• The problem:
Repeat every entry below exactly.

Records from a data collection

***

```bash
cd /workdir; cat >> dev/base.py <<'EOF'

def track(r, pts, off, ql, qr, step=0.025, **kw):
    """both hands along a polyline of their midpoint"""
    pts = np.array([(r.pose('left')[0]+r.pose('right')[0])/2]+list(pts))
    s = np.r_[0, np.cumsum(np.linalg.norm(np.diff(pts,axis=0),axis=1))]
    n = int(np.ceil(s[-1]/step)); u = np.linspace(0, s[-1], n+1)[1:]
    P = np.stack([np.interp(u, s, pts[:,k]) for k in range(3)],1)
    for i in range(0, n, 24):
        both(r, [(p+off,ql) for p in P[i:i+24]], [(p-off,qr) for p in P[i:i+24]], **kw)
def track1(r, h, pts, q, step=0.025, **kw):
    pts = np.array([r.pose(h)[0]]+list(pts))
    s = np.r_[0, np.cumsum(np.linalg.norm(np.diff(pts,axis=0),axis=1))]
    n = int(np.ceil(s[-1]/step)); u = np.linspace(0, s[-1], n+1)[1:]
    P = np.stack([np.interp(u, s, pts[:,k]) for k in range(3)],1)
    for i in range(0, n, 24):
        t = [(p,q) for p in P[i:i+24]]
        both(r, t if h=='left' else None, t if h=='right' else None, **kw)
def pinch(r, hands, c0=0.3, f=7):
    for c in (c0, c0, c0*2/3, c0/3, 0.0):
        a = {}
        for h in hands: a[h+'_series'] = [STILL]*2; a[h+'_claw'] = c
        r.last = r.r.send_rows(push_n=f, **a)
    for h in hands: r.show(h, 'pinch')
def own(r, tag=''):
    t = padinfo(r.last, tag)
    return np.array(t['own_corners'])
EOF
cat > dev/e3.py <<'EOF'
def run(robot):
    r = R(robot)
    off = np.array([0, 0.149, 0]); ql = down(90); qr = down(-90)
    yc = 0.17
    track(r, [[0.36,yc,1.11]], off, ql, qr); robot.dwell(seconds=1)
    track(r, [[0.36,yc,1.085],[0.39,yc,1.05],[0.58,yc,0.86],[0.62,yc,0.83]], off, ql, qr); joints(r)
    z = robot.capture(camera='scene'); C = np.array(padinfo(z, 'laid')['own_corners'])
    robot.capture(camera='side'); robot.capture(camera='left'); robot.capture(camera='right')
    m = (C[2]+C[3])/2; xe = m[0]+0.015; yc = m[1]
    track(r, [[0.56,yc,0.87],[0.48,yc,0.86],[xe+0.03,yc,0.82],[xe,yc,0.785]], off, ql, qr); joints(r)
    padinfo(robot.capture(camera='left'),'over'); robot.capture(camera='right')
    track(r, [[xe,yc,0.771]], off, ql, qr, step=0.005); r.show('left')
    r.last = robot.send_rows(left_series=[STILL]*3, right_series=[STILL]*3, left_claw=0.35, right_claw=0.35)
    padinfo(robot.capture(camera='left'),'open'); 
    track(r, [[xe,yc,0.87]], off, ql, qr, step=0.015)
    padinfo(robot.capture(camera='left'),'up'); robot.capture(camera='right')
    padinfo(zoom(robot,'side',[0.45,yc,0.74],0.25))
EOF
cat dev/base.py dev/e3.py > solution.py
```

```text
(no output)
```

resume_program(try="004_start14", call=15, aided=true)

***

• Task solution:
```bash
cd /workdir; cat >> dev/base.py <<'EOF'

def track(r, pts, off, ql, qr, step=0.025, **kw):
    """both hands along a polyline of their midpoint"""
    pts = np.array([(r.pose('left')[0]+r.pose('right')[0])/2]+list(pts))
    s = np.r_[0, np.cumsum(np.linalg.norm(np.diff(pts,axis=0),axis=1))]
    n = int(np.ceil(s[-1]/step)); u = np.linspace(0, s[-1], n+1)[1:]
    P = np.stack([np.interp(u, s, pts[:,k]) for k in range(3)],1)
    for i in range(0, n, 24):
        both(r, [(p+off,ql) for p in P[i:i+24]], [(p-off,qr) for p in P[i:i+24]], **kw)
def track1(r, h, pts, q, step=0.025, **kw):
    pts = np.array([r.pose(h)[0]]+list(pts))
    s = np.r_[0, np.cumsum(np.linalg.norm(np.diff(pts,axis=0),axis=1))]
    n = int(np.ceil(s[-1]/step)); u = np.linspace(0, s[-1], n+1)[1:]
    P = np.stack([np.interp(u, s, pts[:,k]) for k in range(3)],1)
    for i in range(0, n, 24):
        t = [(p,q) for p in P[i:i+24]]
        both(r, t if h=='left' else None, t if h=='right' else None, **kw)
def pinch(r, hands, c0=0.3, f=7):
    for c in (c0, c0, c0*2/3, c0/3, 0.0):
        a = {}
        for h in hands: a[h+'_series'] = [STILL]*2; a[h+'_claw'] = c
        r.last = r.r.send_rows(push_n=f, **a)
    for h in hands: r.show(h, 'pinch')
def own(r, tag=''):
    t = padinfo(r.last, tag)
    return np.array(t['own_corners'])
EOF
cat > dev/e3.py <<'EOF'
def run(robot):
    r = R(robot)
    off = np.array([0, 0.149, 0]); ql = down(90); qr = down(-90)
    yc = 0.17
    track(r, [[0.36,yc,1.11]], off, ql, qr); robot.dwell(seconds=1)
    track(r, [[0.36,yc,1.085],[0.39,yc,1.05],[0.58,yc,0.86],[0.62,yc,0.83]], off, ql, qr); joints(r)
    z = robot.capture(camera='scene'); C = np.array(padinfo(z, 'laid')['own_corners'])
    robot.capture(camera='side'); robot.capture(camera='left'); robot.capture(camera='right')
    m = (C[2]+C[3])/2; xe = m[0]+0.015; yc = m[1]
    track(r, [[0.56,yc,0.87],[0.48,yc,0.86],[xe+0.03,yc,0.82],[xe,yc,0.785]], off, ql, qr); joints(r)
    padinfo(robot.capture(camera='left'),'over'); robot.capture(camera='right')
    track(r, [[xe,yc,0.771]], off, ql, qr, step=0.005); r.show('left')
    r.last = robot.send_rows(left_series=[STILL]*3, right_series=[STILL]*3, left_claw=0.35, right_claw=0.35)
    padinfo(robot.capture(camera='left'),'open'); 
    track(r, [[xe,yc,0.87]], off, ql, qr, step=0.015)
    padinfo(robot.capture(camera='left'),'up'); robot.capture(camera='right')
    padinfo(zoom(robot,'side',[0.45,yc,0.74],0.25))
EOF
cat dev/base.py dev/e3.py > solution.py
```

```text
(no output)
```

resume_program(try="004_start14", call=15, aided=true)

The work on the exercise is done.